For instance, it would probably make sense to incubate a highly novel technique such as tissue engineering inside a new firm that could build the essential capabilities from scratch. Virtually all R D involves solving multiple types of problems. Even in high-tech industries such as semiconductors, high-performance computers, and aircraft, it is usually fairly clear which commercial R D projects are scientifically feasible and which are not. Much of the knowledge in the diverse disciplines that make up the biopharmaceutical sector is intuitive or tacit, rendering the task of harnessing collective learning especially daunting. Facing a shortage of potential blockbuster drugs in their pipelines, these companies had dramatically increased their R D spending, but to no avail. No clear disclosure and valuation standards exist for intangible assets in general and R D projects in particular. Biotech has suffered both. Unfortunately, the biotech industry is not organized to learn from experience over time. Suits between former partners and collaborators have been fairly common.
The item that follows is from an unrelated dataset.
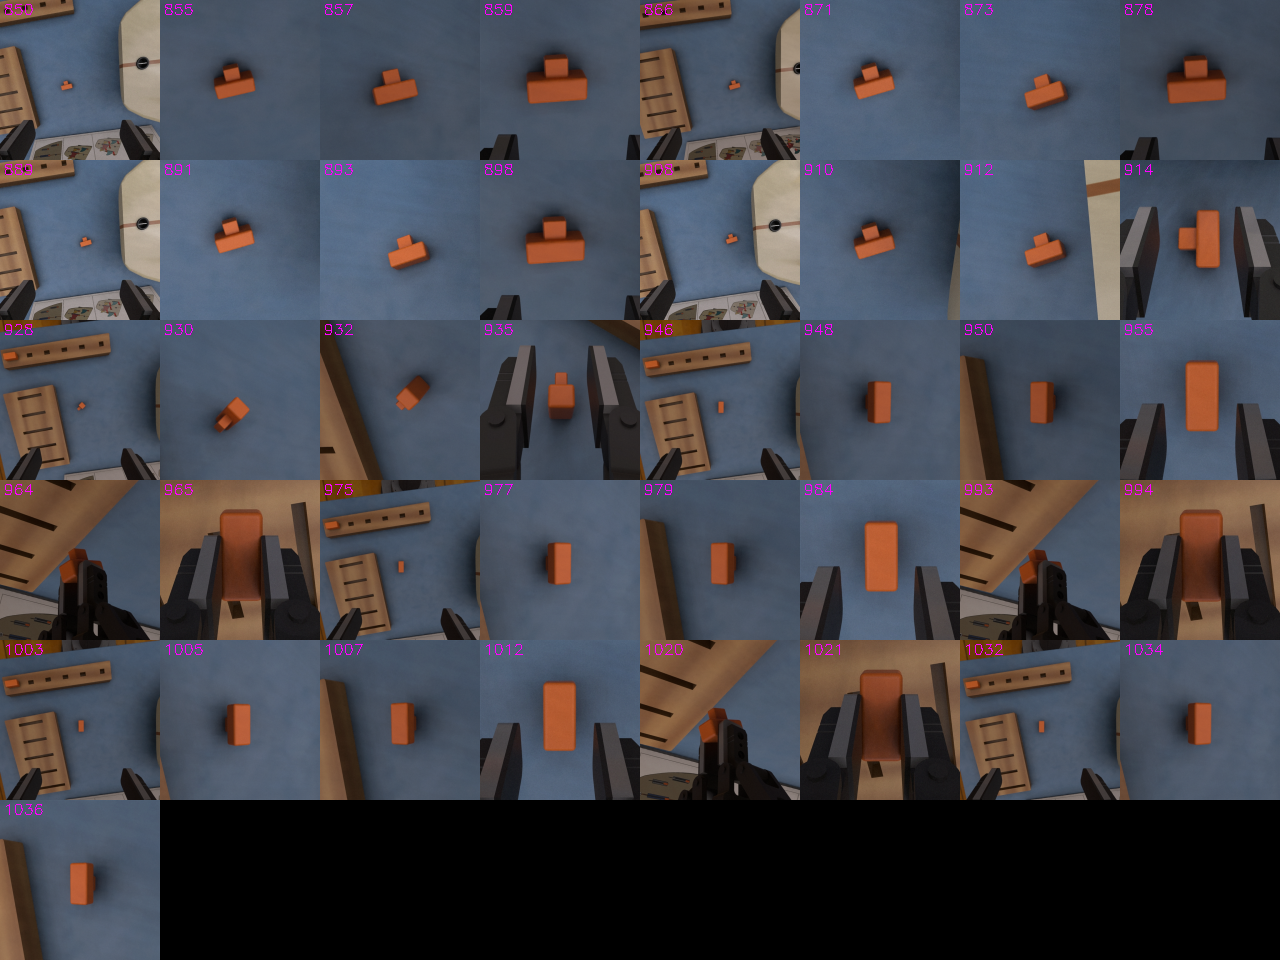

To realize their potential as integrators, they will need new internal structures, systems, and processes to connect technical and functional domains of expertise. In return for the manufacturing and marketing rights to recombinant insulin, Lilly would fund development of the product and pay Genentech royalties on its sales. They should focus primarily on maximizing their contributions to the scientific community, not maximizing their licensing revenues and equity returns. Weitere Informationen und die Mglichkeit zum Widerruf finden Sie in unserer. The sequencing of the human genome and the invention of so-called industrialized R D techniques further bolstered predictions that biotech would generate breakthrough therapies and tremendous gains in R D productivity. As a result, most alliances are at arms length and fairly brief. The process of drug R D cannot be broken neatly into pieces, meaning that the disciplines involved must work in an integrated fashion.
Second, there is no sign that biotechnology has revolutionized the productivity of pharmaceutical R D, despite many claims to the contrary. Answering these questions requires insights from different disciplinesincluding structural genomics, functional genomics, cell biology, molecular biology, and protein chemistryand also a broad range of approaches, including computational methods, high-throughput experimentation, and traditional wet biology. Far from being dead, vertical integration has an important role to play in the pharmaceutical industrys future. Translational research may be funded in two ways. Wed, Dec 16, online Event, s2BN Winter Networking Social, get ready for the S2BNs virtual networking event to end off the year! But while industry spending on R D continues to increase substantially, the attrition rate of biotech drugs in development has also grown over time. Only then can it deliver on its promise to revolutionize drug R D, conquer the most intractable diseases, and create vast economic wealth. The revenues of publicly held biotech companies have grown dramatically but their profits have hovered close to zero. When, as in the case of drug R D, failure is far more common than success, the ability to learn from failure is critical to making progress.